Saturday, September 21, 2013

See Your Folks

Have you heard of seeyourfolks.com? You go to the site, enter a few snippets of information about your parents ages and how often you see them, and it lets you know how many more times you'll see them before they die. Wahhh!  I still don't know the answer since I never pressed enter because I really can't handle seeing the result. But based on Tate seeing us with a frequency of "every day" (presumably forever, but that jibes well with my plan to move into his dorm room), he will see Brad and me over 12,000 more times. Not bad, considering we are older parents.


Anyway, the site did get me thinking about how I really don't see my parents enough. They are both in their 70s now, and we make it home a few times a year and they make it here a couple times (if that), but that's about it. So when my Mom mentioned that she had never really seen New York City except for a quick trip through as a teenager and that she'd really like to go for her 70th birthday I decided it was a great opportunity to spend more time together.

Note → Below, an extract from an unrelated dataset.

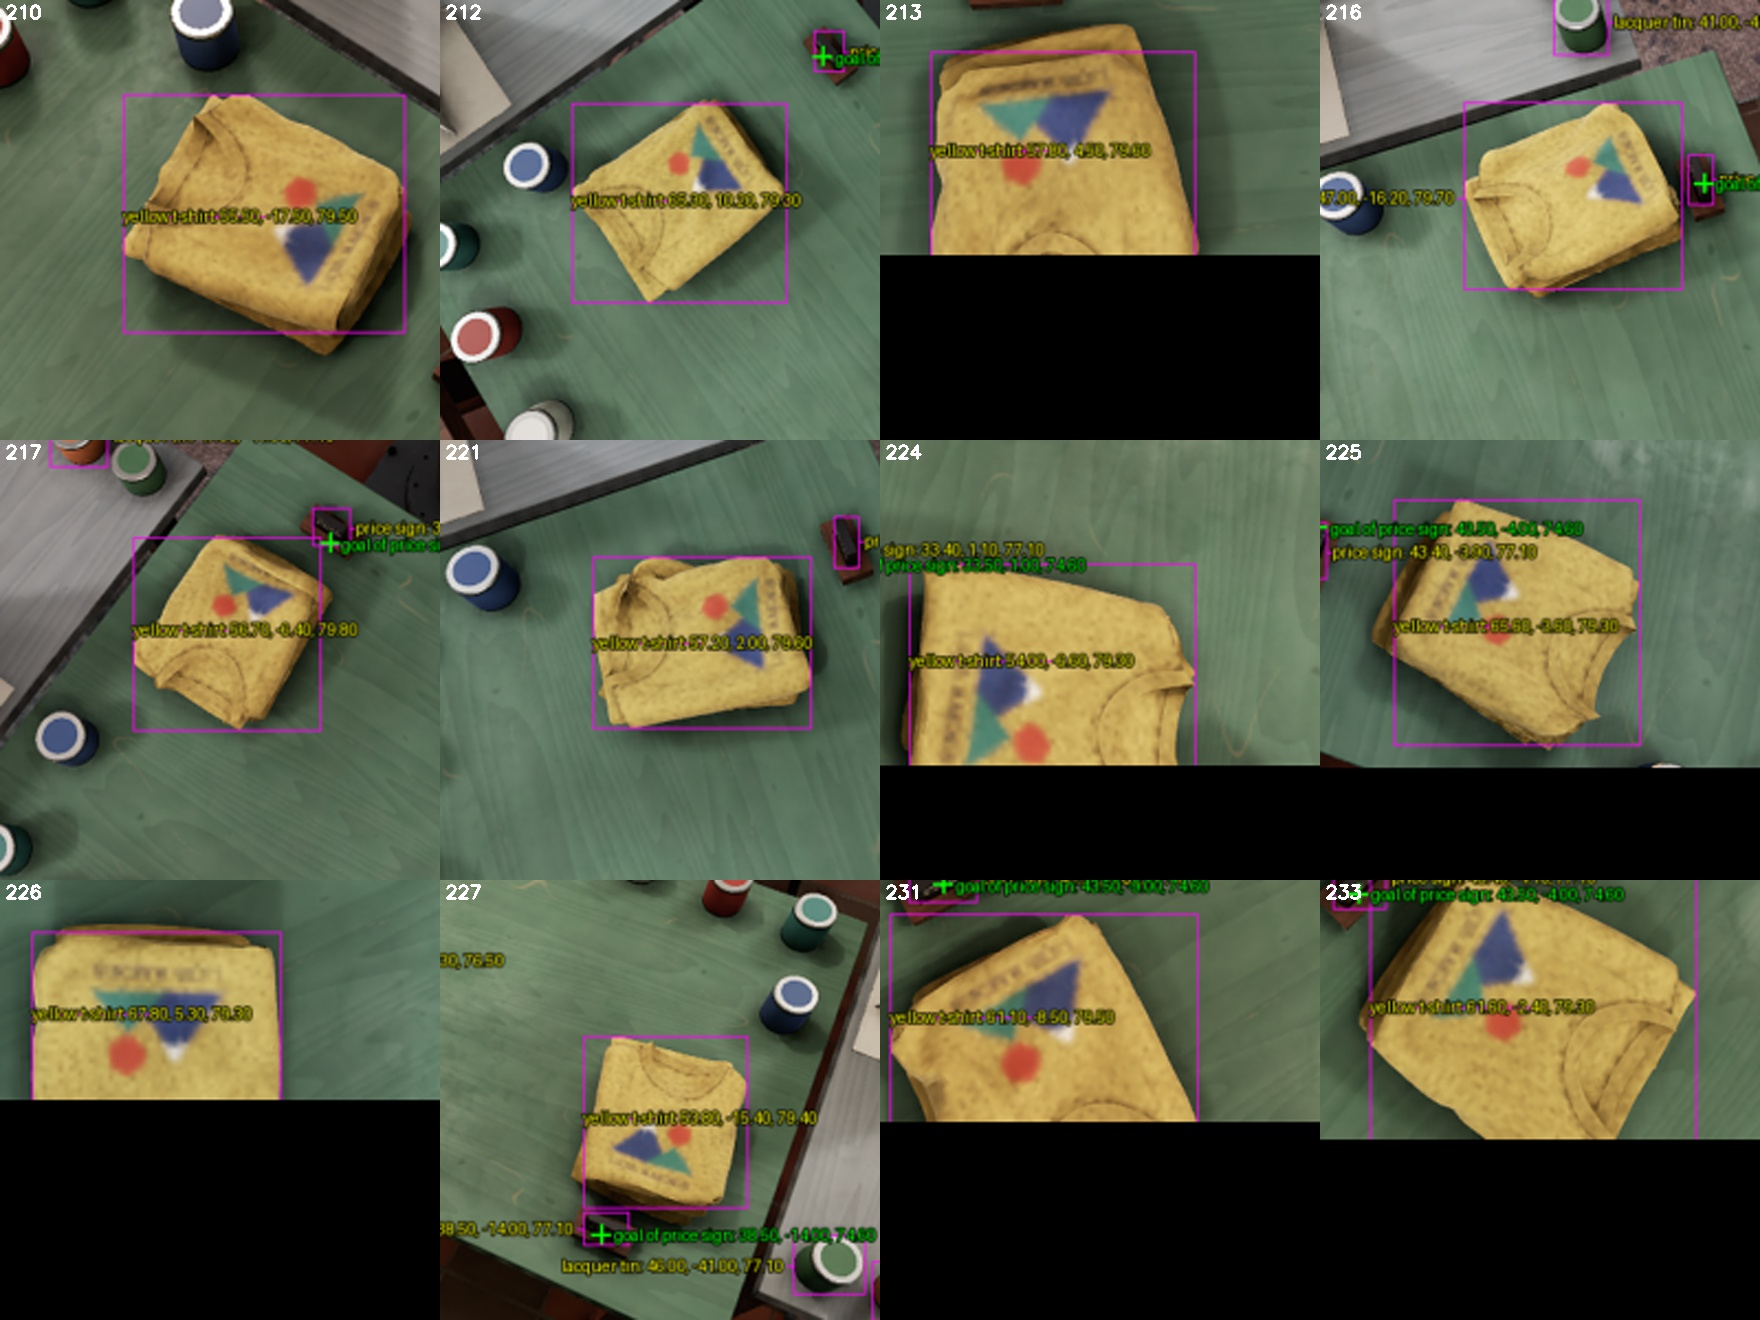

I was determined to keep my unknown seeyourfolks.com number in mind and not revert back to my surly teenaged ways as I often do when I spend a lot of time with my parents, but there may have been an eye-roll or two on this trip. Since my Mom is awesome she continued to love me anyway.

This was the first time I did the full-on tourist thing in NYC, and I have to say it was a great time.


 #1 on my Mom's NYC bucket list: the observation deck at Rockefeller Plaza.
  

  Another highlight: a pedicab tour through Central Park.

This is a picture my Mom made me take with our lovely waitress (because she was nice and "looks like she enjoys her job") right after she had to apologetically decline my credit card for no apparent reason while we were having dinner with a cousin my Mom hadn't seen in over 50 years. Awkward. After Citibank assured me all was fine, the card stopped working again when we were attempting to use it at a credit-only subway entrance. I was very surprised that New Yorkers forming a line behind us (at rush hour) weren't more angry. I think that New Yorkers may have gotten a bum rap.
 
 I don't have many words for our visit to the 9-11 Memorial. I expected it to be too sad. Or too commercialized (the gift shop kind of did kind of throw me a bit), or too something. But we went at dusk and found it to be a very calm, serene, and respectful tribute.


So if the seeyourfolks.com site didn't remind me of how fleeting our time with loved ones can be the 9-11 Memorial definitely did. I'm really glad my Mom and I had the chance to take this trip together and make some memories, and all that corny stuff.